Postby deadhead » Sun Jul 13, 2008 1:19 pm

So the past several years I've been going through some $#%^. After having a few lengthy discussions with him about it, he thinks I might have BPD. He's got a strong personal interest in psychology. Obviously I'm going to get the opinion of a professional. I researched the symptoms and here's what I've come up with.

I'm not sure I have issues with abandonment. Maybe I do, I don't know. I was pretty traumatized around 14-15 when my parents split up and I had to choose who I wanted to live with.

I do frequently have suicidal thoughts. It varies from month to month, but has been a recurring theme for several years.

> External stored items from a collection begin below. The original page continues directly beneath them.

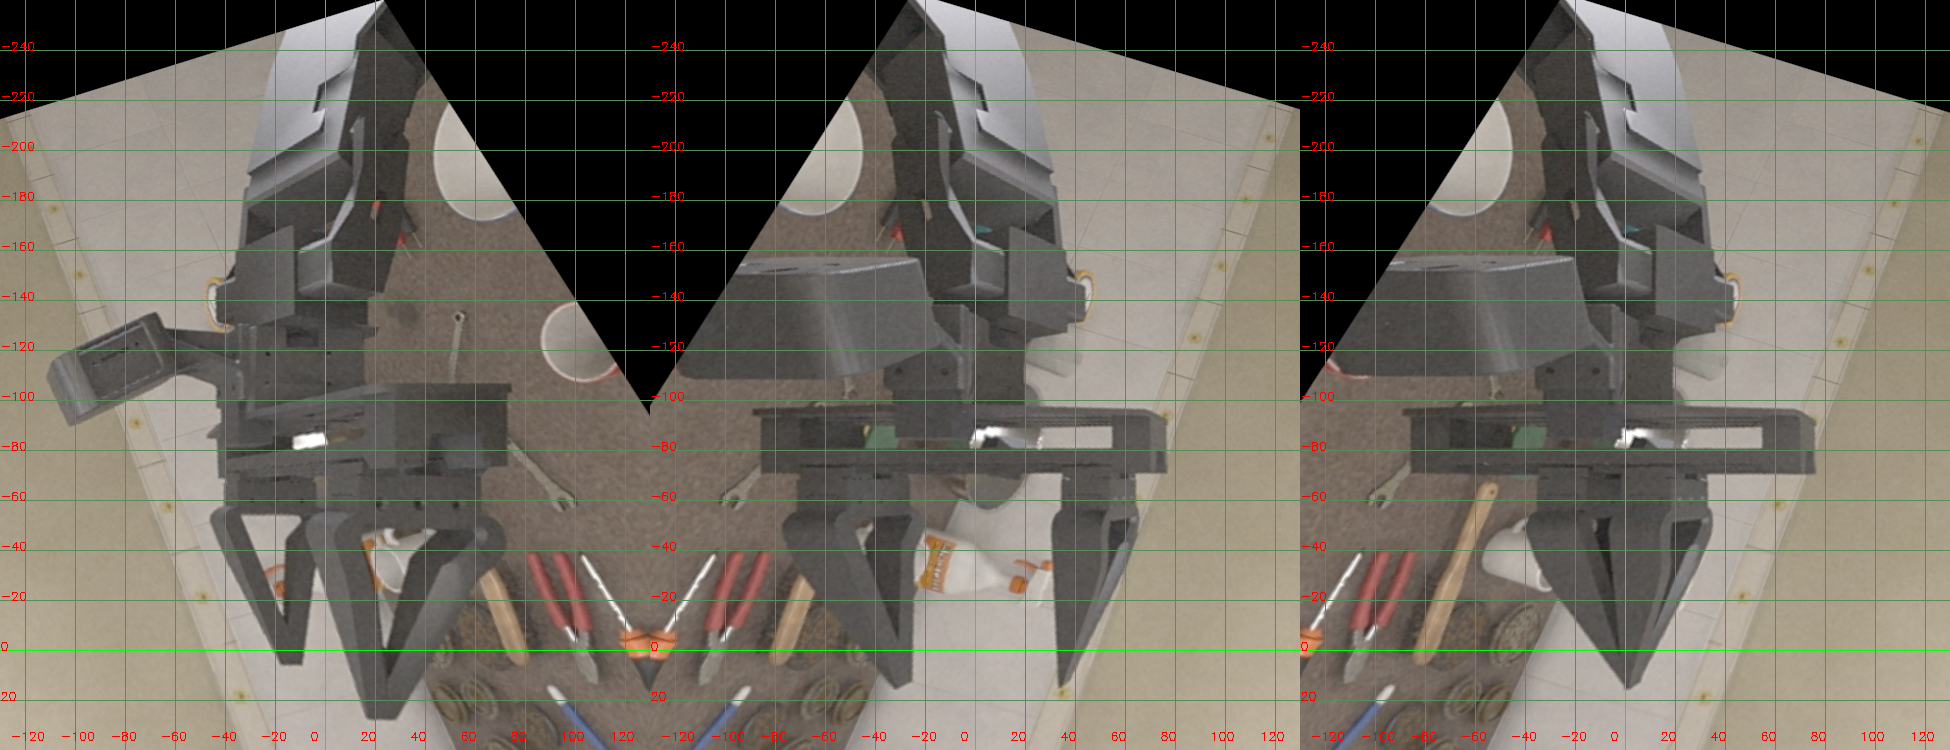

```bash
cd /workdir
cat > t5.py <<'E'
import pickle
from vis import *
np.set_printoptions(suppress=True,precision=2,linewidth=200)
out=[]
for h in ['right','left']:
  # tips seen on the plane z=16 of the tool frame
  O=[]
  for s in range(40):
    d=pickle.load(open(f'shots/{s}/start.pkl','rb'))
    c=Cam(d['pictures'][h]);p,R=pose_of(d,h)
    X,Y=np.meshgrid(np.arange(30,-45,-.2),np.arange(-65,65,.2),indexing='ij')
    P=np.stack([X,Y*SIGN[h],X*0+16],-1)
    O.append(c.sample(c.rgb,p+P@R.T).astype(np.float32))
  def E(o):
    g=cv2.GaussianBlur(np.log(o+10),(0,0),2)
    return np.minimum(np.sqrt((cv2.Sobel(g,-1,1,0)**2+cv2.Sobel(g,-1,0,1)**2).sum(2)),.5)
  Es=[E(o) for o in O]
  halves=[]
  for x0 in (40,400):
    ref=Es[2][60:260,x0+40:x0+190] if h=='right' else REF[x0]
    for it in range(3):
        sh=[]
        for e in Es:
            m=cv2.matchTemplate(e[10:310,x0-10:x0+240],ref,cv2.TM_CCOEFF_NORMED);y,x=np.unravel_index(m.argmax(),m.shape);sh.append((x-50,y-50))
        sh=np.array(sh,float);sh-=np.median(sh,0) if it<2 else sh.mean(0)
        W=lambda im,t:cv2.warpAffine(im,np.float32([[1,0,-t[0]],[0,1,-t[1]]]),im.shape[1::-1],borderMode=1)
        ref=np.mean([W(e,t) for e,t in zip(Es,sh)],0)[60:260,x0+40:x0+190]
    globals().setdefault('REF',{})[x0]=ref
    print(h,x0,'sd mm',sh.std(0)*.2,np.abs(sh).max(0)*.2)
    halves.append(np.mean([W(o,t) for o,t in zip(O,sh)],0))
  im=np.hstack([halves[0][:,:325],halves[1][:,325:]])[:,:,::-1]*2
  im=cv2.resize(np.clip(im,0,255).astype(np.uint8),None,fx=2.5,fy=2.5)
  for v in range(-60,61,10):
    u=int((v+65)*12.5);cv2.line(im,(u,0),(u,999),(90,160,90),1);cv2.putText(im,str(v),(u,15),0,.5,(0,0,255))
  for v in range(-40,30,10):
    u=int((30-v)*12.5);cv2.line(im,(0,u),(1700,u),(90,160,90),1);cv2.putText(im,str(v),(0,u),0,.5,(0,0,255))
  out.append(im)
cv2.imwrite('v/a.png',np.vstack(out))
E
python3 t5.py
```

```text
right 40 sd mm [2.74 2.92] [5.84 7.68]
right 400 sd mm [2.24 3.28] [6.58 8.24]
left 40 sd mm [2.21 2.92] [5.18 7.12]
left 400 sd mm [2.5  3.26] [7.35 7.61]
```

I have extreme dependencies on drugs and altered consciousness. Nothing hard, just OTC stuff, alcohol, and marijuana. The trouble comes when I take high amounts and mix the substances.

I do have unstable relationships. I constantly expect more from my close friends and family. I feel isolated from them. They know what's going on with me, for the most part (depression) and I don't feel like they're doing enough. Because of that, I do devalue them. My two siblings are my "half" siblings. I sort of use that as an excuse as to why they seem to not take an interest in my depression. They've been there since I was born, so I guess it's irrational. I don't know.

My self-image is a wreck. I have such a low opinion of myself. Again, I recognize this as irrational, but it makes sense to me more often than not.

I do have a strong dependency on others, and I do not take criticism or any sort of negative emotion from others well whatsoever. I'm also paranoid about my relationships with people.

So, I guess BPD makes sense to me. But I don't know for sure. I had an appointment with a professional but I missed it. It's hard to even motivate myself to go in to see someone. I feel content just sitting around all day, using drugs, analyzing my relationships, feeling despair because no one understands. It's extremely hard for me to talk to people about it. Especially my siblings. We haven't really talked or been close the past few years...so I feel it'd be too awkward for me to all of a sudden start trying to confide in them again. So I just keep to myself mostly.

I'm also convinced it has ruined my relationship with my ex-girlfriend. We were together for 5 years.

That's it I guess.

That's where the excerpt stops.